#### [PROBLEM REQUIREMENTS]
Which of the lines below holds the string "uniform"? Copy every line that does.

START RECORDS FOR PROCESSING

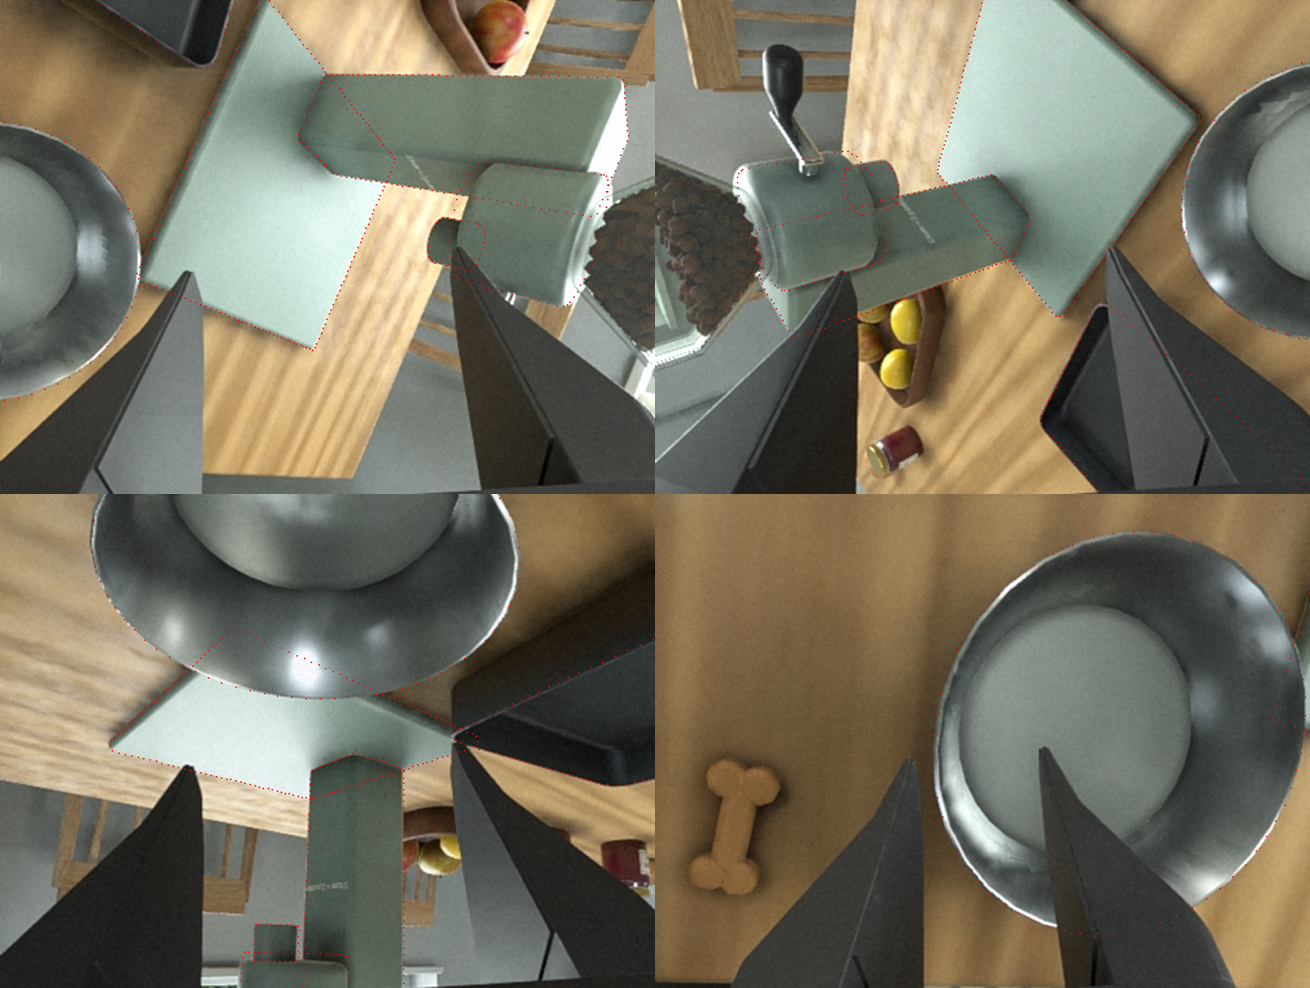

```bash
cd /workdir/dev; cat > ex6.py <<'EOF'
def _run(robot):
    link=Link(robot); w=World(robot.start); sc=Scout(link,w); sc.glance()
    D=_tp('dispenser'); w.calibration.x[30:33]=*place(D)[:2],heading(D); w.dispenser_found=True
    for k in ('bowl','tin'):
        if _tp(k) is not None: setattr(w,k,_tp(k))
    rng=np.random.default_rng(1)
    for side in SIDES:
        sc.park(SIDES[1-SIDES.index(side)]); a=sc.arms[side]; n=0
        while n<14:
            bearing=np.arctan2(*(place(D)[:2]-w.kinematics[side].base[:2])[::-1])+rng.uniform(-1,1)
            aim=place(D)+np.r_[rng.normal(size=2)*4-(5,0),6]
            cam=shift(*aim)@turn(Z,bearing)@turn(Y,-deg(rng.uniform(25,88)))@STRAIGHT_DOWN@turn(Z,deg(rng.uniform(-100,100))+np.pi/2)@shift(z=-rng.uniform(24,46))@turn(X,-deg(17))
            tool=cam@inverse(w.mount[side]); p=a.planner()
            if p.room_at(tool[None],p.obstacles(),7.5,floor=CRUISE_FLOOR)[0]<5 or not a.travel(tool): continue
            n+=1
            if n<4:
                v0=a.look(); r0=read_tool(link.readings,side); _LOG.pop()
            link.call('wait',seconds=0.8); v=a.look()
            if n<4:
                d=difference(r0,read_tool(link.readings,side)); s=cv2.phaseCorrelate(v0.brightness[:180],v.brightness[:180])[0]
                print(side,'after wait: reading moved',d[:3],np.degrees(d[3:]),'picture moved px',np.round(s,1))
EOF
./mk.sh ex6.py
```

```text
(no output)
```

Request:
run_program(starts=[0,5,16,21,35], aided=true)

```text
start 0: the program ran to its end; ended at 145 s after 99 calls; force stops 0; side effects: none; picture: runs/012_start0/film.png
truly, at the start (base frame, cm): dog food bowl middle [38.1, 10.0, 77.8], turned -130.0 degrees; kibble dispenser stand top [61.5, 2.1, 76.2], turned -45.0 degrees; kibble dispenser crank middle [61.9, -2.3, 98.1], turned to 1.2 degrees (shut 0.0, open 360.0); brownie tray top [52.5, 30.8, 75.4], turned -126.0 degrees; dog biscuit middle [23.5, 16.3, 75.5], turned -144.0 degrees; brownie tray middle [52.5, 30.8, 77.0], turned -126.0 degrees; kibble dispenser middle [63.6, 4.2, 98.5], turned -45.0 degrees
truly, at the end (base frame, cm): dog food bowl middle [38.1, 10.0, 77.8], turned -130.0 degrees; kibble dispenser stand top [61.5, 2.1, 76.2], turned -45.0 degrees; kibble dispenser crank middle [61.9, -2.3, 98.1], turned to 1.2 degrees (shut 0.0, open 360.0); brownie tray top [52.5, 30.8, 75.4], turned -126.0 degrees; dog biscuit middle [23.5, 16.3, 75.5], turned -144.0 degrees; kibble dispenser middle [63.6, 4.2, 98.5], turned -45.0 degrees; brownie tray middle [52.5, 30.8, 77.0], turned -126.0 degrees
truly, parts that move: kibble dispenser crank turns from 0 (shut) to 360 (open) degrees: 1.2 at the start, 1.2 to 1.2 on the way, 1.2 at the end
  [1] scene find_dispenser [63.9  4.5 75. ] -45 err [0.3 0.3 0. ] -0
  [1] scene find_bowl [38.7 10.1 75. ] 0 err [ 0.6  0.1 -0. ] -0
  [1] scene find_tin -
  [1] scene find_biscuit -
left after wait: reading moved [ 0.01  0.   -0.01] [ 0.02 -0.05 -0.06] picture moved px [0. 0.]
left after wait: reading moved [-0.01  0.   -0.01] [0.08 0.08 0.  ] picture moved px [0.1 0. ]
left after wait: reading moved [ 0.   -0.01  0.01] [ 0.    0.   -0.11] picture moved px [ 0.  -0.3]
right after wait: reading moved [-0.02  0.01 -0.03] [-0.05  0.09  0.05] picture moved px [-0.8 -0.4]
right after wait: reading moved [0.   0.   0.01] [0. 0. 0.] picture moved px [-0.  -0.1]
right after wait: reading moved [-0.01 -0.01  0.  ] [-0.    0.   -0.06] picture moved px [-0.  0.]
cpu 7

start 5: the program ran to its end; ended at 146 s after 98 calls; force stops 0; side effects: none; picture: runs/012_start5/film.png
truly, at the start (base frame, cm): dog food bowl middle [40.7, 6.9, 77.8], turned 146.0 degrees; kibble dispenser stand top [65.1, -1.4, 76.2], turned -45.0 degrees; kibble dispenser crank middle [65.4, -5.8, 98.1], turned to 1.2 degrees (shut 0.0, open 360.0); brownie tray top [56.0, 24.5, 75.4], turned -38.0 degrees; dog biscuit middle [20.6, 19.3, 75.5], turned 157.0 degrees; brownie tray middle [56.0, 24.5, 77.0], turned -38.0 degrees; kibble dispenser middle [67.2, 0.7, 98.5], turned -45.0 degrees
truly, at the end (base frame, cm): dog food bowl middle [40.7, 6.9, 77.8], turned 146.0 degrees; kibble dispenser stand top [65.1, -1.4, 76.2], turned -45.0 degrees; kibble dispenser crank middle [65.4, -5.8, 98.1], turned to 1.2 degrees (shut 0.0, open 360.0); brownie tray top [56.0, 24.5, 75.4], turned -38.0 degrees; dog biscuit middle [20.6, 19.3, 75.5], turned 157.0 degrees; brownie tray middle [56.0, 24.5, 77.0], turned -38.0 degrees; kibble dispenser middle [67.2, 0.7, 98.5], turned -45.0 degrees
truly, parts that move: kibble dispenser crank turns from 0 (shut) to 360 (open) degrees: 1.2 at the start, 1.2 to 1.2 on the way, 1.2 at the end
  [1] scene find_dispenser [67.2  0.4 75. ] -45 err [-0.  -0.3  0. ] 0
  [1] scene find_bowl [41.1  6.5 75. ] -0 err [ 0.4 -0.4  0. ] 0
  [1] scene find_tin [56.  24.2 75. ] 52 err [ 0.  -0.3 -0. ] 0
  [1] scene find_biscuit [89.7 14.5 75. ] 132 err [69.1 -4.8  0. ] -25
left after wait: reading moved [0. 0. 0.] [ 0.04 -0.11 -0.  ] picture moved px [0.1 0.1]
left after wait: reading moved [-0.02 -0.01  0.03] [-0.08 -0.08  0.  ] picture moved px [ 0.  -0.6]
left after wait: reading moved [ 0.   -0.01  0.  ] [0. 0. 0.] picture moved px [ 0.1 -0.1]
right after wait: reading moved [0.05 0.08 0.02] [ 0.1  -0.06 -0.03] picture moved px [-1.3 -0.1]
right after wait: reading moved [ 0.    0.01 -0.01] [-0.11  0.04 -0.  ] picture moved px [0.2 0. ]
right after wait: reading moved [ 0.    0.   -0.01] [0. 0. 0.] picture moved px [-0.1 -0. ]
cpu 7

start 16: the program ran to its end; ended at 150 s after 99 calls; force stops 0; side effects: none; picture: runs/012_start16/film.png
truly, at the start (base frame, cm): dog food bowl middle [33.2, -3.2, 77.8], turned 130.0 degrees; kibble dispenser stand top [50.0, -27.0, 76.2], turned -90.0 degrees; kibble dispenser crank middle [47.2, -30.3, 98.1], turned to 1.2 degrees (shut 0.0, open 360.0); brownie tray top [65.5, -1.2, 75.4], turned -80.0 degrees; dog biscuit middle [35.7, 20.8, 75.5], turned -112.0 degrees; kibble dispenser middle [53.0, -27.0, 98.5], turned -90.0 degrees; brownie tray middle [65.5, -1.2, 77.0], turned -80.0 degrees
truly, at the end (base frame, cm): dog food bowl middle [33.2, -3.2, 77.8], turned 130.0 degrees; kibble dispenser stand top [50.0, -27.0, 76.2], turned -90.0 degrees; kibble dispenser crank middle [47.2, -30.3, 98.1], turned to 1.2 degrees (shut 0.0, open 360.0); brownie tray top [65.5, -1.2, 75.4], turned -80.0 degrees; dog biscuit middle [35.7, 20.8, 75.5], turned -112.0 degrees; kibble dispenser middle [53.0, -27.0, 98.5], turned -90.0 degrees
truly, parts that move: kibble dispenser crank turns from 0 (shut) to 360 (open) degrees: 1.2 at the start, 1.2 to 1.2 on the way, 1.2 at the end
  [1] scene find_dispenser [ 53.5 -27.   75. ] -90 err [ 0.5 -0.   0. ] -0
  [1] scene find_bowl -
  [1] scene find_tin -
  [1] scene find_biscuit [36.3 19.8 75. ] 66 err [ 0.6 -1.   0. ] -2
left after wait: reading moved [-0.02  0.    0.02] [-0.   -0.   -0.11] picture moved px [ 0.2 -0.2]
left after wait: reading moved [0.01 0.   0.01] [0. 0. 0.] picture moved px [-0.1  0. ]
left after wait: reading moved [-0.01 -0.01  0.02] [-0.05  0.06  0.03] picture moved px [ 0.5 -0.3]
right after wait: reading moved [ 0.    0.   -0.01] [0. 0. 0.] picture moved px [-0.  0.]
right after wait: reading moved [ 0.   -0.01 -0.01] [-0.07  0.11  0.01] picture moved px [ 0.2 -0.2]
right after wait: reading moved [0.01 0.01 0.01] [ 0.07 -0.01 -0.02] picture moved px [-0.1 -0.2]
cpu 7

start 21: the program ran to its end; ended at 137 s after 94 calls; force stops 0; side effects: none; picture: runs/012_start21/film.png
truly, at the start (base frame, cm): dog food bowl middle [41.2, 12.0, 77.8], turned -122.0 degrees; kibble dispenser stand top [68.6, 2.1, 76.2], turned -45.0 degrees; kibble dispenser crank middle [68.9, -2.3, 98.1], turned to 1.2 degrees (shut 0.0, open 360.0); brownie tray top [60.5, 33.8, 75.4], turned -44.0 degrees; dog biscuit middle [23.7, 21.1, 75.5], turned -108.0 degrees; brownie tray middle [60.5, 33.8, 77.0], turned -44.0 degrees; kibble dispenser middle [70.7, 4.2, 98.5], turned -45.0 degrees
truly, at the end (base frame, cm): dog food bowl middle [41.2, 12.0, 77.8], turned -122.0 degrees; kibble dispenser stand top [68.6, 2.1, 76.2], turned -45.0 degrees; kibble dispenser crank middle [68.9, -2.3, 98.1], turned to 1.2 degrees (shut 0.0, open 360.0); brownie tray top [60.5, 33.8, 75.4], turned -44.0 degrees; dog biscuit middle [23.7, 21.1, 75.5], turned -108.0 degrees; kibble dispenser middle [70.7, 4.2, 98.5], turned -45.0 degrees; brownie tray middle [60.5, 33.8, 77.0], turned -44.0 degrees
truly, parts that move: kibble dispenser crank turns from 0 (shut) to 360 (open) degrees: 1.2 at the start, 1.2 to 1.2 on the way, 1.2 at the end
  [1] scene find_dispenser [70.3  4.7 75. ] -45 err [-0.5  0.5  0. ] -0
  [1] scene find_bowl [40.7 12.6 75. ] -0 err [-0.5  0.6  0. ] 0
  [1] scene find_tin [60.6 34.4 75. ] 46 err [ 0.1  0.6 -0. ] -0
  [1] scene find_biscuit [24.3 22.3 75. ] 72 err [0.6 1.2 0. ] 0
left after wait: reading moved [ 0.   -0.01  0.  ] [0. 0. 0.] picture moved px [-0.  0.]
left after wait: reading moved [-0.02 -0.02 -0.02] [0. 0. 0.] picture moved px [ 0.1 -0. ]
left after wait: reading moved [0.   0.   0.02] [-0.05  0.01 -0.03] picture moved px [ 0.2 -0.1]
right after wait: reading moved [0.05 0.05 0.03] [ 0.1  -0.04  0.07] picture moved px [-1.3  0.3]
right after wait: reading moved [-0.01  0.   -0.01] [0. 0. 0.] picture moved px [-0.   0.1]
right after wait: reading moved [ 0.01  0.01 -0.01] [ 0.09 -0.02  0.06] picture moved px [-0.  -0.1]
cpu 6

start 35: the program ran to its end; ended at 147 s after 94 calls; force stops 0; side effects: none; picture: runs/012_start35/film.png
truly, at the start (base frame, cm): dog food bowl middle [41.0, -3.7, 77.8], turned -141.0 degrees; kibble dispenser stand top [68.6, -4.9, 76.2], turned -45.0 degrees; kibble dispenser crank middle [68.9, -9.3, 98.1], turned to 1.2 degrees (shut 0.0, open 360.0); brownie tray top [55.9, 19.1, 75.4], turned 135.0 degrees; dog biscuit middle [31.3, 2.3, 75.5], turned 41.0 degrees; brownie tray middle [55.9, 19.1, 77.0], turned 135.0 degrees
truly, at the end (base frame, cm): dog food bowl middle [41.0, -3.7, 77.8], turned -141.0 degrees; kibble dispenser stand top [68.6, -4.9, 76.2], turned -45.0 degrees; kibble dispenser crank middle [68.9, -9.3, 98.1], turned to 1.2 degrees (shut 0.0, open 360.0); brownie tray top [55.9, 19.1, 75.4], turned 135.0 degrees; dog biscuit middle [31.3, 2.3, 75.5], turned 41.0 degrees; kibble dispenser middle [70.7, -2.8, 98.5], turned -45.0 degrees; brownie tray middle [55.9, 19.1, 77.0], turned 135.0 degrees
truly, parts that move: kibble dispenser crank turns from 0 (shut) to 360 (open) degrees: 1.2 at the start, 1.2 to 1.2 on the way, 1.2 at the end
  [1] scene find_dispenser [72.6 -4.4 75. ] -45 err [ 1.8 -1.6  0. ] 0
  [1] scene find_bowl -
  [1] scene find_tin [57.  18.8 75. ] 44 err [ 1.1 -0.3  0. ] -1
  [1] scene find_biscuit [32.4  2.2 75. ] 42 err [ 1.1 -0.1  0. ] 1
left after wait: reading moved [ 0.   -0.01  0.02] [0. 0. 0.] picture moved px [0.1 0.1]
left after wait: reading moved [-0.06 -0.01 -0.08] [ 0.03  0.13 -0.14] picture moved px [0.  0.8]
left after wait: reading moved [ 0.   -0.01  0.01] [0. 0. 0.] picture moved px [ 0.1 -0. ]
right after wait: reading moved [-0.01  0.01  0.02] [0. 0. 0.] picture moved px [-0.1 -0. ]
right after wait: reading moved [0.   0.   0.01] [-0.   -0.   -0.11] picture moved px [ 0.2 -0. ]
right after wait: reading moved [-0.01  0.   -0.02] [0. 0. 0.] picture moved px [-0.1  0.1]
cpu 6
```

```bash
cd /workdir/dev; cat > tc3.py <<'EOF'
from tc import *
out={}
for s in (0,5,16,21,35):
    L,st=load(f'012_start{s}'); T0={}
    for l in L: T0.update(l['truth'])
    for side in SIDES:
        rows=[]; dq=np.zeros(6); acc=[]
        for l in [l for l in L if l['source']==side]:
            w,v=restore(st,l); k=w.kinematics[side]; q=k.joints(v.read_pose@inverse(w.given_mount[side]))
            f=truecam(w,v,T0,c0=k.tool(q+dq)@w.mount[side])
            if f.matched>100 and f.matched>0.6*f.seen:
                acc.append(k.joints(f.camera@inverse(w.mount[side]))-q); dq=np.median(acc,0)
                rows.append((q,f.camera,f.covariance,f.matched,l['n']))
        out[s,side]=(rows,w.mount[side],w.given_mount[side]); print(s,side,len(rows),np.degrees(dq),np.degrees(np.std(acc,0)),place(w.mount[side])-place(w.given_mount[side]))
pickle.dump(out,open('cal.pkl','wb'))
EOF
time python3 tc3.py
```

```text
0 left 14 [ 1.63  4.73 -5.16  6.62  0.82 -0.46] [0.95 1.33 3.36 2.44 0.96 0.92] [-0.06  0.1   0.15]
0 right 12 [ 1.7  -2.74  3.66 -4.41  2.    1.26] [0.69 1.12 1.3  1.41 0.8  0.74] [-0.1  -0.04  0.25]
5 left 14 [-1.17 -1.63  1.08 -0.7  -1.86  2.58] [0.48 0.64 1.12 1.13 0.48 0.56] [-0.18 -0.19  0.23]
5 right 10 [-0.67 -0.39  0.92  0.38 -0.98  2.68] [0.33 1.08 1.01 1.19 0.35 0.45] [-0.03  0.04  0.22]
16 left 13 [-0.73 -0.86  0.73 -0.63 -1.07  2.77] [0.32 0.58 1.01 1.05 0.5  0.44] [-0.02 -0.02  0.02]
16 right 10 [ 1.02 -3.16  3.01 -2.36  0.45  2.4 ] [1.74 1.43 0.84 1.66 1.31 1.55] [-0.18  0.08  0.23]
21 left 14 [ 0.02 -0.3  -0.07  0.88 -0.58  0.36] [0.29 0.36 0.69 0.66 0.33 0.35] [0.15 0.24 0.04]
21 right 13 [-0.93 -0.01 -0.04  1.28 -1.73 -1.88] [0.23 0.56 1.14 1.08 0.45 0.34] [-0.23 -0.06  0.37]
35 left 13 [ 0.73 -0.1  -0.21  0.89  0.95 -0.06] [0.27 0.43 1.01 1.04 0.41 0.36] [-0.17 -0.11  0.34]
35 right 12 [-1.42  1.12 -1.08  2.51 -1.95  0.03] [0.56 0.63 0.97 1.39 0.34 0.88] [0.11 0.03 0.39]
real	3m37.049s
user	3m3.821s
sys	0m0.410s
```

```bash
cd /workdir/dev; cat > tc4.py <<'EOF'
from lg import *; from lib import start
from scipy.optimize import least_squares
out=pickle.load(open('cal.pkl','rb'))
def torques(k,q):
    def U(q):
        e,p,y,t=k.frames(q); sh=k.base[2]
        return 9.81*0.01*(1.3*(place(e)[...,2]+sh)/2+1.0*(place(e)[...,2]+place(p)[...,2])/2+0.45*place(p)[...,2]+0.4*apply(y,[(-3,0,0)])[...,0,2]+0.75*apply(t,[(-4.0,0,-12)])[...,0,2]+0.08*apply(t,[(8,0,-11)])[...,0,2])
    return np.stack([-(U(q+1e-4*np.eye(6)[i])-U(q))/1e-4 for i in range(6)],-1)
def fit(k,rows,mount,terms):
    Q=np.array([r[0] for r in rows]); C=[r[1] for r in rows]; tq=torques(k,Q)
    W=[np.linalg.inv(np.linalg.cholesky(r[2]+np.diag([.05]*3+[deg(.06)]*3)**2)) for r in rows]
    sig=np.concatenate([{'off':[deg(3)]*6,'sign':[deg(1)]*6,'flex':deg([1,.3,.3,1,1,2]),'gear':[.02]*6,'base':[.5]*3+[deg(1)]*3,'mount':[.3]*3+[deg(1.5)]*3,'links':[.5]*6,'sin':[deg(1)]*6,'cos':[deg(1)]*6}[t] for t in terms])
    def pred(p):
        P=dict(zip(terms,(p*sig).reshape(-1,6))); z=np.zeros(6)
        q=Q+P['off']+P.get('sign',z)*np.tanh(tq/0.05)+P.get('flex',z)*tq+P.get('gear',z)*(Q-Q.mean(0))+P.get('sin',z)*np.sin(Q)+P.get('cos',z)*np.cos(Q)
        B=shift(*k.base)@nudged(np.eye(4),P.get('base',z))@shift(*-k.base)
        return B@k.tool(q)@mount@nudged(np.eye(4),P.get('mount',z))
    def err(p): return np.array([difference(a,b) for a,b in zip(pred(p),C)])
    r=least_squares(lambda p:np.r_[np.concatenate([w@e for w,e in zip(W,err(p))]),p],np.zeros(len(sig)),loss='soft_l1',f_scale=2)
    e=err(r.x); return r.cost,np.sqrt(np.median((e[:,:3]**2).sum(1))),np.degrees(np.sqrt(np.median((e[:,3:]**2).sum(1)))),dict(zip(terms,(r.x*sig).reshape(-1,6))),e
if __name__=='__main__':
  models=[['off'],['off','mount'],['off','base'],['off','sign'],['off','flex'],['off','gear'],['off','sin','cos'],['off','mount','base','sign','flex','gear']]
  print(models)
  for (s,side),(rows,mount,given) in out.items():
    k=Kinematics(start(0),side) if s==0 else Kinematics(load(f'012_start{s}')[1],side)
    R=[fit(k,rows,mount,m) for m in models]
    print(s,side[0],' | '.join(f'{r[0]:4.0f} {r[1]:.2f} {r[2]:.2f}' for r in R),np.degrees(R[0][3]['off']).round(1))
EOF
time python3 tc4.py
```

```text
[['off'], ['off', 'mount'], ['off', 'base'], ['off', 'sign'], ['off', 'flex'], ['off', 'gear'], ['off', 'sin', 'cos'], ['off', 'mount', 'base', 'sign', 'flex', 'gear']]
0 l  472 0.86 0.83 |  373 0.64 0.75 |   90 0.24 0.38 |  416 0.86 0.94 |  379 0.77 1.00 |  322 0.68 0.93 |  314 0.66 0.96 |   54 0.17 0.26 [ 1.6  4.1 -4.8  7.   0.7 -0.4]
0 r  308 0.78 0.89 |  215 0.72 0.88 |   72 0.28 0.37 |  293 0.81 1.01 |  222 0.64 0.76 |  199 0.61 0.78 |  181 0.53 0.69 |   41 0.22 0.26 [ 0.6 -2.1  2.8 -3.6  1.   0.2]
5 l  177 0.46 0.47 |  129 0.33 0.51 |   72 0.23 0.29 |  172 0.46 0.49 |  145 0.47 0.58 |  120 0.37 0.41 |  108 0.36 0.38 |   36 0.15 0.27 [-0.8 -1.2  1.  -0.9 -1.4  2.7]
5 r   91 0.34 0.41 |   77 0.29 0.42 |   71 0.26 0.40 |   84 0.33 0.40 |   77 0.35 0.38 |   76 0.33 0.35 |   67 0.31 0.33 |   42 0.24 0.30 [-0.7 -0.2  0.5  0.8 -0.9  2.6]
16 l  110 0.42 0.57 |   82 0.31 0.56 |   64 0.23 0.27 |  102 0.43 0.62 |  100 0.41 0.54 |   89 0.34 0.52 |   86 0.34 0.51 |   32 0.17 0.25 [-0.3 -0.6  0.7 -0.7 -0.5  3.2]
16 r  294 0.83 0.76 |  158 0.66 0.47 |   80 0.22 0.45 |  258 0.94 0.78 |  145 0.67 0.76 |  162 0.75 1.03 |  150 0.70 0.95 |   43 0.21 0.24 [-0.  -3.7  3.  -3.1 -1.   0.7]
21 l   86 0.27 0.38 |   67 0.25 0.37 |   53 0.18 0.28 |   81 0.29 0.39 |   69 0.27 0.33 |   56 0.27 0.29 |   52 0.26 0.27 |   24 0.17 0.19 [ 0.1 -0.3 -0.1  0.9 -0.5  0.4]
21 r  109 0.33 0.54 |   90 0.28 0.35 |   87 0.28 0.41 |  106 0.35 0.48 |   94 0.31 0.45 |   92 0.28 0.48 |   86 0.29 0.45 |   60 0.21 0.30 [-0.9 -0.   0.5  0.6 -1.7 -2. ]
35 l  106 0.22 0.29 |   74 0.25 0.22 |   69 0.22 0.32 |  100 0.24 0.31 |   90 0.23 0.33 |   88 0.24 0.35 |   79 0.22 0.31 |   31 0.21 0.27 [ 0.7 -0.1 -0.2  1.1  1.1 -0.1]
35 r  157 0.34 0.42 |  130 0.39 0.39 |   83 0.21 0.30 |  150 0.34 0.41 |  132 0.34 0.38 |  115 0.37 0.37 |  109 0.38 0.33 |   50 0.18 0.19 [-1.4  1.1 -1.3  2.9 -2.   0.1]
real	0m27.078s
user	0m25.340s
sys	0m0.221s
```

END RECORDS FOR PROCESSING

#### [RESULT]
            bearing=np.arctan2(*(place(D)[:2]-w.kinematics[side].base[:2])[::-1])+rng.uniform(-1,1)
            cam=shift(*aim)@turn(Z,bearing)@turn(Y,-deg(rng.uniform(25,88)))@STRAIGHT_DOWN@turn(Z,deg(rng.uniform(-100,100))+np.pi/2)@shift(z=-rng.uniform(24,46))@turn(X,-deg(17))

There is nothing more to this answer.